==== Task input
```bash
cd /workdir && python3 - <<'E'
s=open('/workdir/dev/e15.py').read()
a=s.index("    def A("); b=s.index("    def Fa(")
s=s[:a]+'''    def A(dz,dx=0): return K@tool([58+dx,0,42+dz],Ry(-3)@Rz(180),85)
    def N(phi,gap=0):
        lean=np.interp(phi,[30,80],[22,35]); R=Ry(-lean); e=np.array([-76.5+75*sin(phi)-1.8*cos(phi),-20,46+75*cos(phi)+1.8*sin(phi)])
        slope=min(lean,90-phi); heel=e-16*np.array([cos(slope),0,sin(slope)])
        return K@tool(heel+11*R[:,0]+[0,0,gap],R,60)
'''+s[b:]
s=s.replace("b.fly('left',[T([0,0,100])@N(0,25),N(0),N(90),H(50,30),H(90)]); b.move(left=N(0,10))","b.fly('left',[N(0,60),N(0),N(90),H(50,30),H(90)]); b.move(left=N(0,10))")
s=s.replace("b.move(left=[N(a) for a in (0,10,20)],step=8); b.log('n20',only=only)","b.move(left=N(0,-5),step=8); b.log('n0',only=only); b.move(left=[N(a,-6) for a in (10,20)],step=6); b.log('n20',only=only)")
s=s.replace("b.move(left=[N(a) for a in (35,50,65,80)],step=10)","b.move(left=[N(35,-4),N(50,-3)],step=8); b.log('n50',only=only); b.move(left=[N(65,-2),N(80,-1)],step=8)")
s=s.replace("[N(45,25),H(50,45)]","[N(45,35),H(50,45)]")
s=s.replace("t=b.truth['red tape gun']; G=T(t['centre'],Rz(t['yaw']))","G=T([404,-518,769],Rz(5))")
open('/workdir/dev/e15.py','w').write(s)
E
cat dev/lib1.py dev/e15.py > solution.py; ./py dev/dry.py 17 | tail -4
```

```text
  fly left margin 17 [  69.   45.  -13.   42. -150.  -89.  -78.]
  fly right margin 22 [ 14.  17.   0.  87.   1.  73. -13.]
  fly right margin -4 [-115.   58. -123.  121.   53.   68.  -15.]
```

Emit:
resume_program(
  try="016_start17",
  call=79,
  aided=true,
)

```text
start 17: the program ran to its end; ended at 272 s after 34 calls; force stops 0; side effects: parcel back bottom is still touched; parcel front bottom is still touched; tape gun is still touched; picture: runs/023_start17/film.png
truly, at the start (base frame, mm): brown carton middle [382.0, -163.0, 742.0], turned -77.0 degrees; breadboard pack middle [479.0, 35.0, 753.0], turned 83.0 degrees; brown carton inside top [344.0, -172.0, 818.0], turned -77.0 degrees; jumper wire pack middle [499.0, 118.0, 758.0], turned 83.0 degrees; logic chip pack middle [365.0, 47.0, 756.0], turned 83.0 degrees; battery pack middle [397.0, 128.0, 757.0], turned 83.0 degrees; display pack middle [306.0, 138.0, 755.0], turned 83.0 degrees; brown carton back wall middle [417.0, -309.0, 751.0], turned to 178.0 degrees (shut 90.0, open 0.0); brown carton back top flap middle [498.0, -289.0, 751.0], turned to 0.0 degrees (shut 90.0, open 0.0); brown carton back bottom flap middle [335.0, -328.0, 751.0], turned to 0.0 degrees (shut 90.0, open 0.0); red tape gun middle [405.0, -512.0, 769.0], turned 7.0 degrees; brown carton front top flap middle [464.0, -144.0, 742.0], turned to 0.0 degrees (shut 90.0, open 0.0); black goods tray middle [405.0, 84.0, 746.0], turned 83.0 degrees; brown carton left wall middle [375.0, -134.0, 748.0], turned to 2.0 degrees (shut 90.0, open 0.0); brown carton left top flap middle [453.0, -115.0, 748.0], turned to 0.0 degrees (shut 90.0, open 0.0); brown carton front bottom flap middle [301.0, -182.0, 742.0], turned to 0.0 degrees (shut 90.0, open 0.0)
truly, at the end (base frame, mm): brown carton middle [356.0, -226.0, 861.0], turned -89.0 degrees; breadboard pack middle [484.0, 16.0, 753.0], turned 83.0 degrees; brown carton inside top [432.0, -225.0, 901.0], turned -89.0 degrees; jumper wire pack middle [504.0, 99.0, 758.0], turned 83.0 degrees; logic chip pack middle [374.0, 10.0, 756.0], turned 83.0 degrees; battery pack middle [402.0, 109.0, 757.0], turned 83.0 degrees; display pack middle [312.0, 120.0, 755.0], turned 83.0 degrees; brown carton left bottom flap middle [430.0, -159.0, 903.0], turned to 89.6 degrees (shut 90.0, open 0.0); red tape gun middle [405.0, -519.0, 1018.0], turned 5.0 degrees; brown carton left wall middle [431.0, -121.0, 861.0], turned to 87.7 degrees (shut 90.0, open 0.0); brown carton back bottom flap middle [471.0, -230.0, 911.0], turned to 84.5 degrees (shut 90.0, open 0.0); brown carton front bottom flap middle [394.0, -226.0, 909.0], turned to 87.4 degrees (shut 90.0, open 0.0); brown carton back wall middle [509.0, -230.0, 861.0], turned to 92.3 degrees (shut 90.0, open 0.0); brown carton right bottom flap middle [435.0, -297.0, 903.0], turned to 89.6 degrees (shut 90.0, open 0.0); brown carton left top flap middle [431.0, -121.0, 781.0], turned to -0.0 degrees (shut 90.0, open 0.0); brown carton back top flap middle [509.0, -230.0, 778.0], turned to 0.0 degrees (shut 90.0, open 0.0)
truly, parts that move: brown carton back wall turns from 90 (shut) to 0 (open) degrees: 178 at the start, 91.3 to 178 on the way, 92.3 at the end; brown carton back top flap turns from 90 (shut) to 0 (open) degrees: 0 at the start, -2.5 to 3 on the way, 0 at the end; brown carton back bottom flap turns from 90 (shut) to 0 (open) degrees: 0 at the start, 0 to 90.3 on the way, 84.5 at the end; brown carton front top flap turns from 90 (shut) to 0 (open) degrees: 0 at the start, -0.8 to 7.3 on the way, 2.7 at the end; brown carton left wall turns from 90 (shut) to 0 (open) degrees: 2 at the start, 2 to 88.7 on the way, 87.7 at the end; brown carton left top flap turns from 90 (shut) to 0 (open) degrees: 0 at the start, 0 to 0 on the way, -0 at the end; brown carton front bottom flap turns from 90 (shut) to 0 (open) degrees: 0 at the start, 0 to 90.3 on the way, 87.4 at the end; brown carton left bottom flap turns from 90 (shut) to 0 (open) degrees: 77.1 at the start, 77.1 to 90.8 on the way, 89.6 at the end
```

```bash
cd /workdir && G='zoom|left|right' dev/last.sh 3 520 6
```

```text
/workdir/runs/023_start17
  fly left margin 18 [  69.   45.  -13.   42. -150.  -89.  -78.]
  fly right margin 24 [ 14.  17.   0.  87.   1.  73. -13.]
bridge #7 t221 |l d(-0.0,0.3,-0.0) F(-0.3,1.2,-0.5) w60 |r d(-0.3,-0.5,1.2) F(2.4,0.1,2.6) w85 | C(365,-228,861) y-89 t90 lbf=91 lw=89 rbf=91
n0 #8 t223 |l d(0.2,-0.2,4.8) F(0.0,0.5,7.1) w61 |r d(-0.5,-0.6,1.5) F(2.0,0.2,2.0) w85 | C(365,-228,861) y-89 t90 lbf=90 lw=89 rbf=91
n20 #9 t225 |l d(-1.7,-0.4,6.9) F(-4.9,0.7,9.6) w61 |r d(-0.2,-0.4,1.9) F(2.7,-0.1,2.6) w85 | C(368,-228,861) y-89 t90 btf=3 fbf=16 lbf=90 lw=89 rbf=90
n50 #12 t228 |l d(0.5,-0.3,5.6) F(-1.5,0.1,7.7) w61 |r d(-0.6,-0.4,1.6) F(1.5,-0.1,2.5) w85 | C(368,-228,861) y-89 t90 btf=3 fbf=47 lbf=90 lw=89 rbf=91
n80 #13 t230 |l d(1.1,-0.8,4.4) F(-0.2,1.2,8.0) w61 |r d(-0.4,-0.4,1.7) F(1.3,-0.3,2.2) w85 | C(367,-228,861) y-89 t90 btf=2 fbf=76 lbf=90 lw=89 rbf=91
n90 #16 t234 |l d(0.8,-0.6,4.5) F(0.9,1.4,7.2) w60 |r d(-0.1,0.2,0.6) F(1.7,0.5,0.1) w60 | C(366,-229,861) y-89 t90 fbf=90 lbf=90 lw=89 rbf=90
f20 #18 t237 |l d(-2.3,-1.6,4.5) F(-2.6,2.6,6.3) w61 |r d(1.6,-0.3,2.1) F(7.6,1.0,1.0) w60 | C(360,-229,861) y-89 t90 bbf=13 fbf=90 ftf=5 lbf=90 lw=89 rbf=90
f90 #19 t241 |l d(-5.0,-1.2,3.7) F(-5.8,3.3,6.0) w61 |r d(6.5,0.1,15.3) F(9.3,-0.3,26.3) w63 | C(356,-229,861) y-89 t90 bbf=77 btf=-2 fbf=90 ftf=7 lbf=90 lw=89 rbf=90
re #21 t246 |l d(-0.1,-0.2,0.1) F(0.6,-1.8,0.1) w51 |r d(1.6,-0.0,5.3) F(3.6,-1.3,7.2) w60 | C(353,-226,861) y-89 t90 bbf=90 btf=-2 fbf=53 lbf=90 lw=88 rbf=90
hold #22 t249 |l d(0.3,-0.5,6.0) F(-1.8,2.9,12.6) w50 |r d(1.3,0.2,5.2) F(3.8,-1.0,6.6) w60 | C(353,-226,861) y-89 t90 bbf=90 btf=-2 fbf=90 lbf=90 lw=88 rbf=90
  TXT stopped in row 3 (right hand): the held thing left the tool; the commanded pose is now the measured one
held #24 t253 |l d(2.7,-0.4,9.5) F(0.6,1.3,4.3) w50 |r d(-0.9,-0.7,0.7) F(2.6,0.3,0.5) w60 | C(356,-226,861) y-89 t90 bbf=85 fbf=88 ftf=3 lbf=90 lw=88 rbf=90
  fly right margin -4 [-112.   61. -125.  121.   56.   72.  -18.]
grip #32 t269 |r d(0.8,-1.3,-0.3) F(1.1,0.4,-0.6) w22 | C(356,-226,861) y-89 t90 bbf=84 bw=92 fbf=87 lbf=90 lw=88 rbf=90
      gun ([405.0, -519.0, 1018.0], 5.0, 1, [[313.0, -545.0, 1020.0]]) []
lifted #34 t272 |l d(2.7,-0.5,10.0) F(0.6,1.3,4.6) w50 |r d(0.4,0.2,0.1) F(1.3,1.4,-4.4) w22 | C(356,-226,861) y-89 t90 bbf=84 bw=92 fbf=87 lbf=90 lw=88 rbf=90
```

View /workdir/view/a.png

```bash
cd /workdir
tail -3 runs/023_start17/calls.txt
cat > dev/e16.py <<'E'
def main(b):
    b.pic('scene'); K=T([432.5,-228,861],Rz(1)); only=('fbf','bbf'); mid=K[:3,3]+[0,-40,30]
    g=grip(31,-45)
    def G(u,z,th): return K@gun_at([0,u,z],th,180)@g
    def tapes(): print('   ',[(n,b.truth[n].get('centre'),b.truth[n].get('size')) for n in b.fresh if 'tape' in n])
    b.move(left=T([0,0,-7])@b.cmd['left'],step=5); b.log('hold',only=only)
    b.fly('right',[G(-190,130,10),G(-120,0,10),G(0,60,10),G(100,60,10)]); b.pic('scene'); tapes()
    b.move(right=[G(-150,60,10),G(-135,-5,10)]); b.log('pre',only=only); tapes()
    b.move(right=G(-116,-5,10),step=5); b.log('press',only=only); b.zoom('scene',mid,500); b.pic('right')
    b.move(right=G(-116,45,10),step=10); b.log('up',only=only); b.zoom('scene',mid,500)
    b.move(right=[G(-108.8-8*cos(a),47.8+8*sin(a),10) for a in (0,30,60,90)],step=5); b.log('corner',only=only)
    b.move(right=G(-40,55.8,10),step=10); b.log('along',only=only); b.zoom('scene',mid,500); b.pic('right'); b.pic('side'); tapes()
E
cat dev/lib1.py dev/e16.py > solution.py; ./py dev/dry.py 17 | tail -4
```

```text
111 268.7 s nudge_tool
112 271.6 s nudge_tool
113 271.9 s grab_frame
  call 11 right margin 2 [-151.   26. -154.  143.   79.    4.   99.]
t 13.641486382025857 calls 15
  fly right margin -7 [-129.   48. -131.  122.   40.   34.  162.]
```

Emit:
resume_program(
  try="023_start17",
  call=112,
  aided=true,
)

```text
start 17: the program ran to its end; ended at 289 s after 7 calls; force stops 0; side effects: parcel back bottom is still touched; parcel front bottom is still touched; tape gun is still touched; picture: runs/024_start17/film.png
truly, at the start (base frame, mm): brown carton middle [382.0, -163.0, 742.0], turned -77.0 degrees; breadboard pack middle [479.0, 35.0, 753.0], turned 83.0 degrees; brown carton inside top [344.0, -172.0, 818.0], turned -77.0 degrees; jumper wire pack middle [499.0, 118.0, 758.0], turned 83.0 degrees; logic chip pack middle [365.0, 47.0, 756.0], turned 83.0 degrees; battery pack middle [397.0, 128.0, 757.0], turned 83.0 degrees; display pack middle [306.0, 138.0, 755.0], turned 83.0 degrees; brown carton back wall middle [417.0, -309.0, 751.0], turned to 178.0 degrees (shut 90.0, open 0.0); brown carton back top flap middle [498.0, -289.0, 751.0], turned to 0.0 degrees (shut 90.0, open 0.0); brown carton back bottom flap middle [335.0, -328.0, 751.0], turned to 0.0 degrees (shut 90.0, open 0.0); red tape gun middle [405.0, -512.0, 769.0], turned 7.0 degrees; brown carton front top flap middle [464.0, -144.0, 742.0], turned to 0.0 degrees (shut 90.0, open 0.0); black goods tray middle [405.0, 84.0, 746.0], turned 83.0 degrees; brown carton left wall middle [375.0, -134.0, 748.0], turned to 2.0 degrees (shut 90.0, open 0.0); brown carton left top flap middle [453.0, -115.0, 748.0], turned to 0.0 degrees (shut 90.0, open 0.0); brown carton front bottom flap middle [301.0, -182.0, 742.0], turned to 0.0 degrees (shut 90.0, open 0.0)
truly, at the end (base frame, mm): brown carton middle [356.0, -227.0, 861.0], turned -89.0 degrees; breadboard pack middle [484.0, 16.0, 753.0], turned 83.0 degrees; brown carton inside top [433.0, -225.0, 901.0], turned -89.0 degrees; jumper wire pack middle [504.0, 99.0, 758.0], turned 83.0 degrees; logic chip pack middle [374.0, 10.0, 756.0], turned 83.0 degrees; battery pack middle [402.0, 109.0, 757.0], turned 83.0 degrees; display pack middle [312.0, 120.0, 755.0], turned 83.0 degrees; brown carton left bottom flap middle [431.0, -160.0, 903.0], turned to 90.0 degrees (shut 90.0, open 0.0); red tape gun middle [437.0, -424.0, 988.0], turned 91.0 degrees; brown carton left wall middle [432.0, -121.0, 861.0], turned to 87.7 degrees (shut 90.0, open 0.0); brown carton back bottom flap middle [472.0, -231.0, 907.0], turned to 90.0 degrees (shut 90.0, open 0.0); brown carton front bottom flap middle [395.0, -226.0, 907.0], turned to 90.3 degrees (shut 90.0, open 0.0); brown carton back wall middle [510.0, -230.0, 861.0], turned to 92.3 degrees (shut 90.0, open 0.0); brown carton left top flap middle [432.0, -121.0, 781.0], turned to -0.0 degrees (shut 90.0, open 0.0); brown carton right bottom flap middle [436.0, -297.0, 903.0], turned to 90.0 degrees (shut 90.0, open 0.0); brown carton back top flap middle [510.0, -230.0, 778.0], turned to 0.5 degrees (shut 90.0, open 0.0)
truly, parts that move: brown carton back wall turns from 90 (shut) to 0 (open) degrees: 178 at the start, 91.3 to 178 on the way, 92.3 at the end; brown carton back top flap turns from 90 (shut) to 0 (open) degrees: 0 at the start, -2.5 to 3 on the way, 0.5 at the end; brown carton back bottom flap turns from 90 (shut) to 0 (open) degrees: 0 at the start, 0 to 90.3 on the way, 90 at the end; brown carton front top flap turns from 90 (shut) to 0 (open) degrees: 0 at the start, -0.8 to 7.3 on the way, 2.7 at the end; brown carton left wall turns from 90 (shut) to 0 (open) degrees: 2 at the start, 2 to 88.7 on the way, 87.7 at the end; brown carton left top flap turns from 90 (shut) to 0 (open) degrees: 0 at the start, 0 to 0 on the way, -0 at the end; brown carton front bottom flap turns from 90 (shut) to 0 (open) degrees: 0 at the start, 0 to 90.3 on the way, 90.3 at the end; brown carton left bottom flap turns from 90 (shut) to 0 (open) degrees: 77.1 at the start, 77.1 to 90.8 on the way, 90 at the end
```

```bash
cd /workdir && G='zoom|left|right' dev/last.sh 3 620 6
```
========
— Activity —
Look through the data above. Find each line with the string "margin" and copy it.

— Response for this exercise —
  fly left margin 17 [  69.   45.  -13.   42. -150.  -89.  -78.]
  fly right margin 22 [ 14.  17.   0.  87.   1.  73. -13.]
  fly right margin -4 [-115.   58. -123.  121.   53.   68.  -15.]
  fly left margin 18 [  69.   45.  -13.   42. -150.  -89.  -78.]
  fly right margin 24 [ 14.  17.   0.  87.   1.  73. -13.]
  fly right margin -4 [-112.   61. -125.  121.   56.   72.  -18.]
  call 11 right margin 2 [-151.   26. -154.  143.   79.    4.   99.]
  fly right margin -7 [-129.   48. -131.  122.   40.   34.  162.]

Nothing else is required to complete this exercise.